Document Type : Research Articles
Immunology of Infectious Diseases Research Center, Research Institute of Basic Medical Sciences, Rafsanjan University of Medical Sciences, Rafsanjan, Iran.
Molecular Medicine Research Center, Research Institute of Basic Medical Sciences, Rafsanjan University of Medical Sciences, Rafsanjan, Iran.
Department of Clinical Biochemistry, Faculty of Medicine, Rafsanjan University of Medical Sciences, Rafsanjan, Iran.

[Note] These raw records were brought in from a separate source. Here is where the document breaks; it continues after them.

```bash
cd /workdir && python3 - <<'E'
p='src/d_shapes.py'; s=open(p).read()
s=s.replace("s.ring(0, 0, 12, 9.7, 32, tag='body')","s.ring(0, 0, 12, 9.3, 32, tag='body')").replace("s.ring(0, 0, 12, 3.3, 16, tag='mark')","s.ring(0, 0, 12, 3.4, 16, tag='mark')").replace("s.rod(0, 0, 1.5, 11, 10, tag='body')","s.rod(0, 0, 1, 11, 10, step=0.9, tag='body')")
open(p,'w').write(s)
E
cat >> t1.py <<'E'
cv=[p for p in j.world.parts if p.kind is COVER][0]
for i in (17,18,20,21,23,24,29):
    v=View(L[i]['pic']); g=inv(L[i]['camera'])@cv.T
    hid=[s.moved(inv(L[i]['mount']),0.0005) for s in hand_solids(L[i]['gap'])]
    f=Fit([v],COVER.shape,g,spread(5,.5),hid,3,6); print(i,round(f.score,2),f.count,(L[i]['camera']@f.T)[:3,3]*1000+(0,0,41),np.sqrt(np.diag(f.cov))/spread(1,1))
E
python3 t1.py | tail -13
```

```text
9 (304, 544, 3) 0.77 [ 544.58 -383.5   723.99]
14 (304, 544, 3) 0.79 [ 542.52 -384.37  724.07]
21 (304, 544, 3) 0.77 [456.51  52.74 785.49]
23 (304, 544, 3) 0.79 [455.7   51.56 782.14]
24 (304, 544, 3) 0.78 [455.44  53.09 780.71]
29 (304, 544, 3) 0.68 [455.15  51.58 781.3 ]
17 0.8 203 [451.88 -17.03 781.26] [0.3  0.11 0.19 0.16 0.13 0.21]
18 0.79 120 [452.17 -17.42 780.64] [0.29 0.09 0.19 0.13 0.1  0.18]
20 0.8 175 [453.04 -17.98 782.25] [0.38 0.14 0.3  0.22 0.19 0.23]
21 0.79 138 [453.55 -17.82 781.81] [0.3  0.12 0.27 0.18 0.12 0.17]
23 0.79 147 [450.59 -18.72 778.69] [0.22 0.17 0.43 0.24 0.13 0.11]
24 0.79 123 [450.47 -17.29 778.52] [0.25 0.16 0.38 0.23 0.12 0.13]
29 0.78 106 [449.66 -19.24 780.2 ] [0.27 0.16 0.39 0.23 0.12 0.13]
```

Objective: The present study aims to examine the effects of nisin on the survival and apoptosis of the hepatoma cell line HepG2 and to investigate possible apoptosis pathways activated by nisin. Materials and Methods: For this purpose, viability and apoptosis of the cells were accomplished by the nisin treatment using the MTT assay and Annexin-V-fluorescein/propidium iodide (PI) double staining, respectively. Additionally, the human apoptosis PCR array was performed to determine pathways or genes activated by nisin during possible apoptosis. Results: The results of the present study showed that nisin was able to decrease cell viability (IC50 ~ 40 µg/ml) in a dose-dependent manner and could induce apoptosis in HepG2 cells. PCR data indicated a considerable increase in the expression of genes, such as caspase and BCL2 families, involved in the induction of apoptosis. Conclusions: The data from this study showed that overexpression of genes involved in the intrinsic pathway of apoptosis, especially caspase-9 and BID, increased apoptosis in HepG2 cells treated by nisin, compared to the control group.